Das Wiesbadener Modell kalkuliert dagegen eine adäquate SV-Pauschale, die gleichzeitig einer kompletten Bereinigung der Abrechnungsmodalitäten unterliegt, sodass keine adversen Ausweichmöglichkeiten angereizt werden. Ferner sieht das Konzept vor, die Kalkulation von Verbrauchsmaterialien neu zu regeln. Es ist dennoch anzuerkennen, dass bei einer einheitlichen Pauschale im Sinne einer Mischkalkulation durchaus das Risiko besteht, dass einzelne Leistungserbringer sich bewusst selektiv verhalten. Darauf sei an dieser Stelle hingewiesen und es könnten klare, aber bürokratieärmere Grenzen für selektives Verhalten bedacht werden.

Die erstmalige Analyse der potenziellen Auswirkungen einer SV-Pauschale anhand hessischer Kliniken veranschaulicht den erheblichen Umfang von Leistungen in der stationären Versorgung, die bereits heute grundsätzlich ambulant erbracht werden könnten und hebt entsprechend hervor, welche erheblichen Vergütungsvolumina sich hinter diesen Leistungen verbergen. Die Untersuchung konnte zudem zeigen, dass diese Leistungen besonders in kleineren Krankenhäusern lokalisiert sind. Ein Augenmerk sollte im Rahmen einer Feinjustierung der Rechtsverordnung demnach durchaus auf die kleineren Häuser gelegt werden, insbesondere da diese auch im Rahmen der Krankenhausreform zu intersektoralen Versorgern umgewandelt werden sollen.

Unausweichlich müssen Investitionen der Krankenhäuser für eine prozessuale Umstellung hin zu einer umfassenden sektorengleichen Versorgung eingebracht werden. Angesichts der zuletzt finanziell angespannten Lage deutscher Krankenhäuser und der Debatte um ein unstrukturiertes Kliniksterben bedarf es eines zeitlichen Korridors, der den stationären Einrichtungen ermöglicht, notwendige Umstrukturierungen vorzunehmen. Dies sollte in einer Übergangszeit mit festem Enddatum geschehen; immerhin gibt es zahlreiche Praxiskliniken und OP-Zentren im niedergelassenen Bereich, die bereits etablierte effiziente Strukturen aufweisen. Für die erforderlichen Investitionen in die Infrastruktur könnten Mittel durch eine Erweiterung und zeitliche Streckung im Rahmen des Krankenhaus-Strukturfonds (§ 12a KHG) dienlich sein.
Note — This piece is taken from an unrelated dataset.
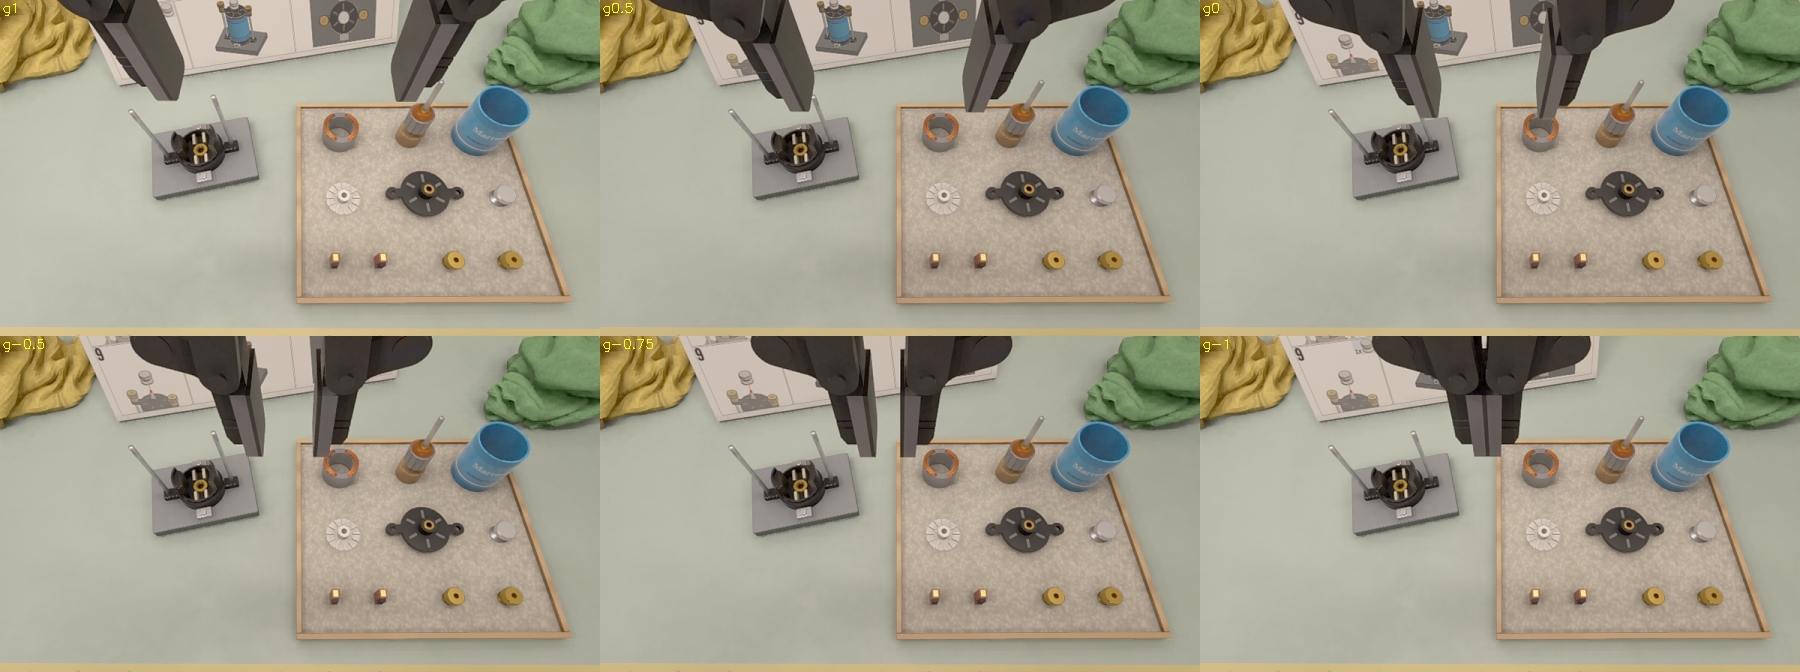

Letztlich ist kritisch anzuerkennen, dass den vorliegenden Empfehlungen und Analysen oder auch den Befragungen der unterschiedlichen Akteure eines gemein ist: Sie betrachten die Sachlage aus der Sicht der Leistungserbringer. Effiziente Prozesse innerhalb der Ambulantisierungsinitiative in Deutschland sollten um einen konsequenten patientenzentrierten Blickwinkel erweitert werden. Hier ist noch Handlungsbedarf zu konstatieren. Eine sektorengleiche Versorgung und Pauschale kommt nicht umhin, patientenzentriert sowohl die Bedürfnisse als auch die erwartbaren Verhaltensweisen der Patientinnen und Patienten zu evaluieren.

Ausreichender politischer Wille vorausgesetzt – und hierbei sind auch die Selbstverwaltungspartner angesprochen –, sind die systemischen Herausforderungen einer möglichst weitreichenden sektorengleichen Versorgung und Vergütung anspruchsvoll, aber lösbar. Das Ziel, einen im internationalen Vergleich längst überfälligen Prozess weg von vollstationärer Leistungserbringung auch in Deutschland nachhaltig zu verankern, rechtfertigt den entsprechenden Einsatz aller Beteiligten allemal.